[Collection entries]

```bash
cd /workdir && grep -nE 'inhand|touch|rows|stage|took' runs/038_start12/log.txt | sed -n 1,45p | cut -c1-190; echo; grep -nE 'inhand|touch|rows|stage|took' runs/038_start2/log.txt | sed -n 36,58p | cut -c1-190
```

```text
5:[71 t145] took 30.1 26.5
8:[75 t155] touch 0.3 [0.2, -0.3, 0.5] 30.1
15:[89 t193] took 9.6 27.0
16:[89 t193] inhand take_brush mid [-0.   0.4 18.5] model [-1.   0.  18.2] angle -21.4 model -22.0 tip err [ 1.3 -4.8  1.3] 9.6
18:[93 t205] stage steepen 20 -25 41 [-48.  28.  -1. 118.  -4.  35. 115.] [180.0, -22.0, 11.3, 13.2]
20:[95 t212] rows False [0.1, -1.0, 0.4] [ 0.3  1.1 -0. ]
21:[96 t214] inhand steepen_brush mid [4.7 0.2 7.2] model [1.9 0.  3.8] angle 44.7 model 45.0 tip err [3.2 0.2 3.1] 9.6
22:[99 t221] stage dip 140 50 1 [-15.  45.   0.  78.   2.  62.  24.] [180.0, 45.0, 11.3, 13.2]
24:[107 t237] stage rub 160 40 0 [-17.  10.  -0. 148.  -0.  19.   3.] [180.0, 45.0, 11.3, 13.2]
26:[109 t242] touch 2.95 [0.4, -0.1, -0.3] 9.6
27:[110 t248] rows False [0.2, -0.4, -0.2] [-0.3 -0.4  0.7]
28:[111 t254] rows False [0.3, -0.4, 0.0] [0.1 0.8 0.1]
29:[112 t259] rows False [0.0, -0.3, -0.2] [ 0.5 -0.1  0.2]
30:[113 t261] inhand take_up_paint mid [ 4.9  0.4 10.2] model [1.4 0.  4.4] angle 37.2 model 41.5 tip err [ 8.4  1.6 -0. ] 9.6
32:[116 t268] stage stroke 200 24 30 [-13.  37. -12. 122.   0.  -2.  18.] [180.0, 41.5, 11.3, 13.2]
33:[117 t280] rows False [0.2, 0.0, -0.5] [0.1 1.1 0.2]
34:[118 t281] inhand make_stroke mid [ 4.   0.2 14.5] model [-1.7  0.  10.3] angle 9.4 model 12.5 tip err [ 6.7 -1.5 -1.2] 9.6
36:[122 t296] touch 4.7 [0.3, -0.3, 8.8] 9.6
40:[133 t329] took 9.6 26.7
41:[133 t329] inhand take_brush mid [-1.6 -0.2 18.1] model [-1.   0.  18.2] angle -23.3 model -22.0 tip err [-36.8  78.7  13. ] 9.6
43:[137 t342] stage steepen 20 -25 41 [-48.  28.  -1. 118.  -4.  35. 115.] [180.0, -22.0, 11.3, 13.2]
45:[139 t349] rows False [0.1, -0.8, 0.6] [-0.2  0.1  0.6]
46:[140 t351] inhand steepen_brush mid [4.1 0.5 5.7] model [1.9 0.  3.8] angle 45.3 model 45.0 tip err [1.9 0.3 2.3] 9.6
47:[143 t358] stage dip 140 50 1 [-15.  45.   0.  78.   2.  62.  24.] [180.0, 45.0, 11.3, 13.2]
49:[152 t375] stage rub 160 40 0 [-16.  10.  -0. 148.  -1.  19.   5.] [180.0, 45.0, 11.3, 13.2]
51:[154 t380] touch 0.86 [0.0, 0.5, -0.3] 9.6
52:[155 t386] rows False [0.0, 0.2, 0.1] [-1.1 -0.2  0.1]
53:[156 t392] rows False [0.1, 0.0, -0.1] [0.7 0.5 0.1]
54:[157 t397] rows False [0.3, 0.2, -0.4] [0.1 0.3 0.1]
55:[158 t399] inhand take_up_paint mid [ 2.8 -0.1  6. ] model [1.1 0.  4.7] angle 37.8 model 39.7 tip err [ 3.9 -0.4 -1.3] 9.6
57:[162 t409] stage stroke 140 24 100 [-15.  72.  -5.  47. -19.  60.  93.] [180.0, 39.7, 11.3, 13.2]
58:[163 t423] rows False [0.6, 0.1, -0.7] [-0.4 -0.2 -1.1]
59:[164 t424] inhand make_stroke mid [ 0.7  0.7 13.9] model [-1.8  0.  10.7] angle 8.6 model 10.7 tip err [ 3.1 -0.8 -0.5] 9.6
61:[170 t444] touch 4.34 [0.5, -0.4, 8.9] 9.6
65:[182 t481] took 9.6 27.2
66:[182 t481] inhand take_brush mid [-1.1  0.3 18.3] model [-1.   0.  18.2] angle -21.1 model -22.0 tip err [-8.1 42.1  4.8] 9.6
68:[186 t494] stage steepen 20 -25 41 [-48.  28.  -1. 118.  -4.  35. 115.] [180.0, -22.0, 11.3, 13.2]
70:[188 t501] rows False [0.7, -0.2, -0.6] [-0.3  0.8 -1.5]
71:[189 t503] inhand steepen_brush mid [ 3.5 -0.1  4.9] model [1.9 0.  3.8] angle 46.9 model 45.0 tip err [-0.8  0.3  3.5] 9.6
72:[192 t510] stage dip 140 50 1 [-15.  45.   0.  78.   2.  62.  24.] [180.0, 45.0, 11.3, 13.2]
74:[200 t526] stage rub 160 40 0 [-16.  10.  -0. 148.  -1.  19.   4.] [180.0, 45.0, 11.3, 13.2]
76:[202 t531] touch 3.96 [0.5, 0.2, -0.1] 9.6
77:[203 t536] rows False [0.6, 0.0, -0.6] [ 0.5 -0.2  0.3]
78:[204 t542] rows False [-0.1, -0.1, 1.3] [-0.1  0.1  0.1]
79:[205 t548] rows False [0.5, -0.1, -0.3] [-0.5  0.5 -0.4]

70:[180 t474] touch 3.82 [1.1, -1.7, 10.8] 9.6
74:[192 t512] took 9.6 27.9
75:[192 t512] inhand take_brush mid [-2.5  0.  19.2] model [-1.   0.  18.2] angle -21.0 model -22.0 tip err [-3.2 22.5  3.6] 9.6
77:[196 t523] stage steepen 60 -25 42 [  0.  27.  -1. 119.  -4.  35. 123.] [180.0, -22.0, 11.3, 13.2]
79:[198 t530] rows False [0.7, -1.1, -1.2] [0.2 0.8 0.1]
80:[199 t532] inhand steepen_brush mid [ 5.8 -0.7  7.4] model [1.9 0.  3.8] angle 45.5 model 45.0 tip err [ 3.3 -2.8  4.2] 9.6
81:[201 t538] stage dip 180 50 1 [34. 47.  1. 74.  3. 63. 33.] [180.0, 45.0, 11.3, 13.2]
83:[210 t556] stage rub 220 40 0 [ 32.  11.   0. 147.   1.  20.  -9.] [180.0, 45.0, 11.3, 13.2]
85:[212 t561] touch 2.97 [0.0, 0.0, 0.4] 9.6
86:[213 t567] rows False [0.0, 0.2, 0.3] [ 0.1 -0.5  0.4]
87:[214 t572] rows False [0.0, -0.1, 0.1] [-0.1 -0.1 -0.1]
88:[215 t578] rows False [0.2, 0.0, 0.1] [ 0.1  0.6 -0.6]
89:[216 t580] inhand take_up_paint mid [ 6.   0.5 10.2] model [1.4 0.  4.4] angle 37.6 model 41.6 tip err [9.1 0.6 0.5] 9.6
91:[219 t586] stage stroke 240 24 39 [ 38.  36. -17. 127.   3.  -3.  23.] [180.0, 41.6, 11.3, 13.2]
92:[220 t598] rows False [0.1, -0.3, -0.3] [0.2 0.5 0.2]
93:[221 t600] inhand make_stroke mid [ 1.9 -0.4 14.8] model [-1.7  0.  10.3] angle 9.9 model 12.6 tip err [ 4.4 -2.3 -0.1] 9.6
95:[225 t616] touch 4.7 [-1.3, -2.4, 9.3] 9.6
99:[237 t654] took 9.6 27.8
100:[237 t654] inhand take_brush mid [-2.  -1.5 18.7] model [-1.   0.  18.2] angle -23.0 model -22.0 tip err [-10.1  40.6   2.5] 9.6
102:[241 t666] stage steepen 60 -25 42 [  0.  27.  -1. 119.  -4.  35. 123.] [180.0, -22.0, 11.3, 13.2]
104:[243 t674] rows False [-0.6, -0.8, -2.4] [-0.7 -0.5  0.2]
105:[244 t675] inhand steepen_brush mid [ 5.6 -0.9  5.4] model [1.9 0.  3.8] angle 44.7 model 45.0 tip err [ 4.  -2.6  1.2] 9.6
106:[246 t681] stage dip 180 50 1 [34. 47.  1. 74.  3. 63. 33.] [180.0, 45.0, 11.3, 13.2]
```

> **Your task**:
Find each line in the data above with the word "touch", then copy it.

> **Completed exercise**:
cd /workdir && grep -nE 'inhand|touch|rows|stage|took' runs/038_start12/log.txt | sed -n 1,45p | cut -c1-190; echo; grep -nE 'inhand|touch|rows|stage|took' runs/038_start2/log.txt | sed -n 36,58p | cut -c1-190
8:[75 t155] touch 0.3 [0.2, -0.3, 0.5] 30.1
26:[109 t242] touch 2.95 [0.4, -0.1, -0.3] 9.6
36:[122 t296] touch 4.7 [0.3, -0.3, 8.8] 9.6
51:[154 t380] touch 0.86 [0.0, 0.5, -0.3] 9.6
61:[170 t444] touch 4.34 [0.5, -0.4, 8.9] 9.6
76:[202 t531] touch 3.96 [0.5, 0.2, -0.1] 9.6
70:[180 t474] touch 3.82 [1.1, -1.7, 10.8] 9.6
85:[212 t561] touch 2.97 [0.0, 0.0, 0.4] 9.6
95:[225 t616] touch 4.7 [-1.3, -2.4, 9.3] 9.6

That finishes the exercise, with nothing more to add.